A lot of PCP schemes charge as much as 7% APR. We live in the era of low interest rates so check what your bank can get you. I brought mine down to 2.8% by not using PCP. The Retail price index was 2.8% at the time, so the effective cost was 0%. On this occasion is was cheaper to borrow the money than to pay outright.
No one got rich by spending everything so keep check on your credit card debt. Most companies charge in excess of 15% APR per year which is obscene in the low interest world. Find cards with settlement periods longer that 30 days. This will allow you to have access to your money for longer before you have to pay your bill.
A perfect situation would be if you have interest on your current account or other short term investments. This is how insurance companies make money. You pay premium then they invest it and withdraw later once payments to customers are due.

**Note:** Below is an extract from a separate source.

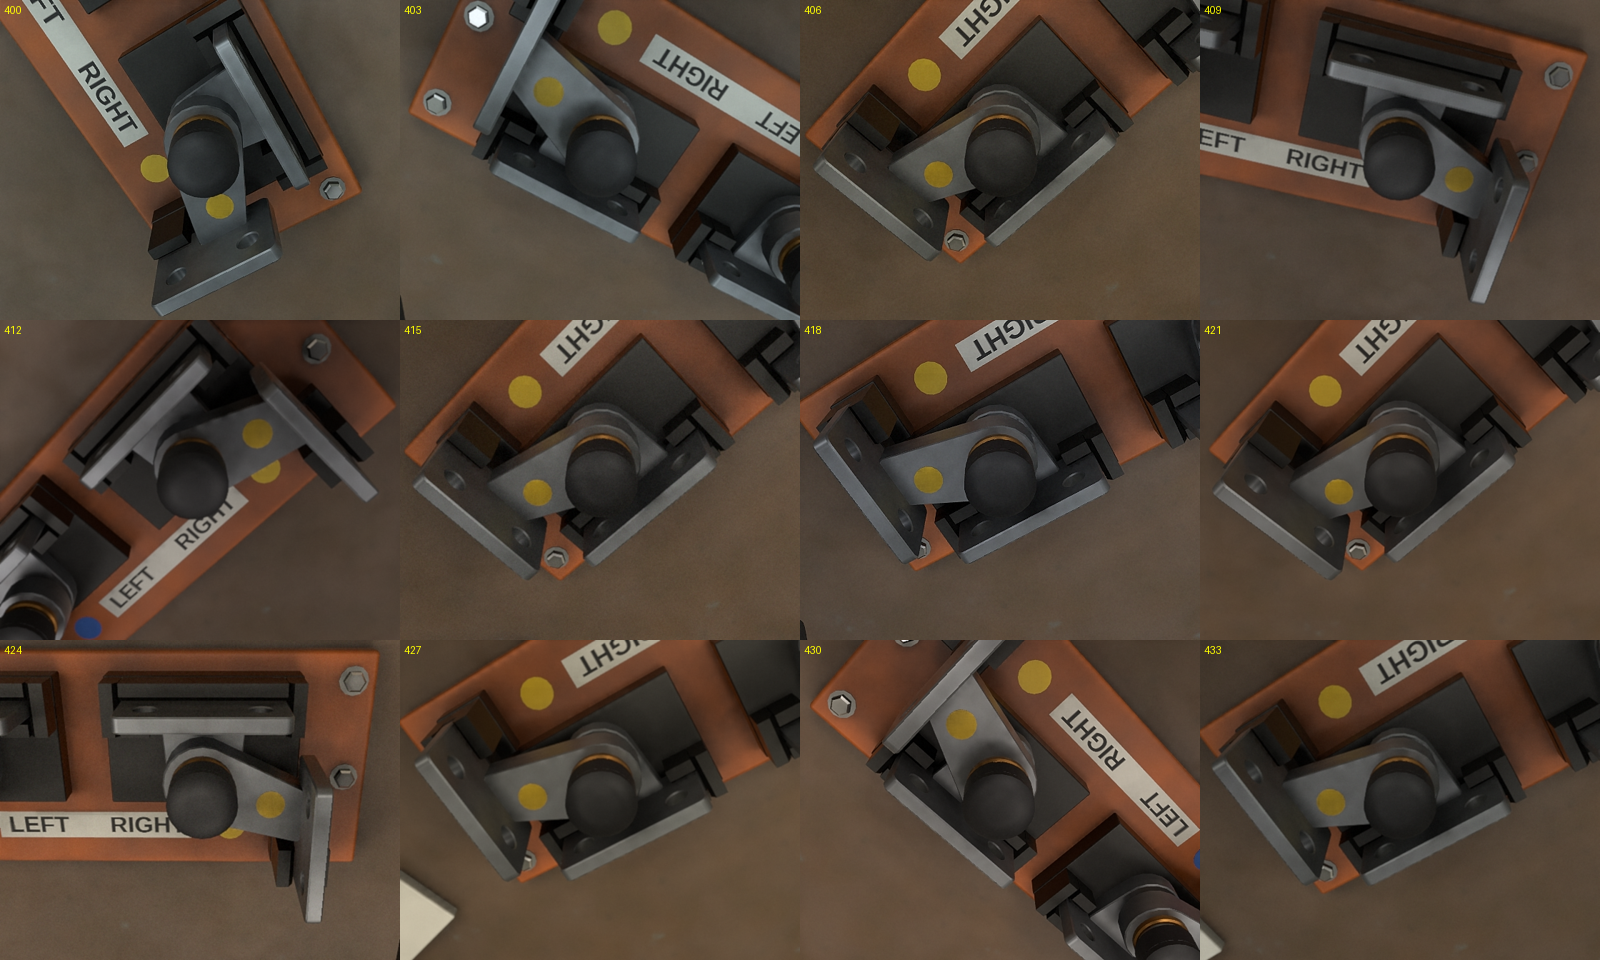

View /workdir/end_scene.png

You can’t get away from utility bills but make sure you shop around. Check how much you pay for your mobile phone, going down from £60 per month to £30 adds up to £360 per year. Once you’ve done all that check the smaller bills: clothes, entertainment, etc. See if you can save something on these just bear in mind that you won’t necessarily get rich by living frugal.
Getting rich is a slow and difficult process. You may end up with piles of wealth overnight but the chances are pretty slim.
We found out that the probabilities are stacked up against us but if we keep trying we give ourselves a better chance to succeed.
The main drivers are a stable well paying job, savings and wise investments in business or the stock market. It is important to choose investments which have scale and can achieve outsized returns.
It wouldn’t make any sense to throw all of your life savings in a project which would barely return the wages you are already getting from employment. Remember, get rich or keep trying!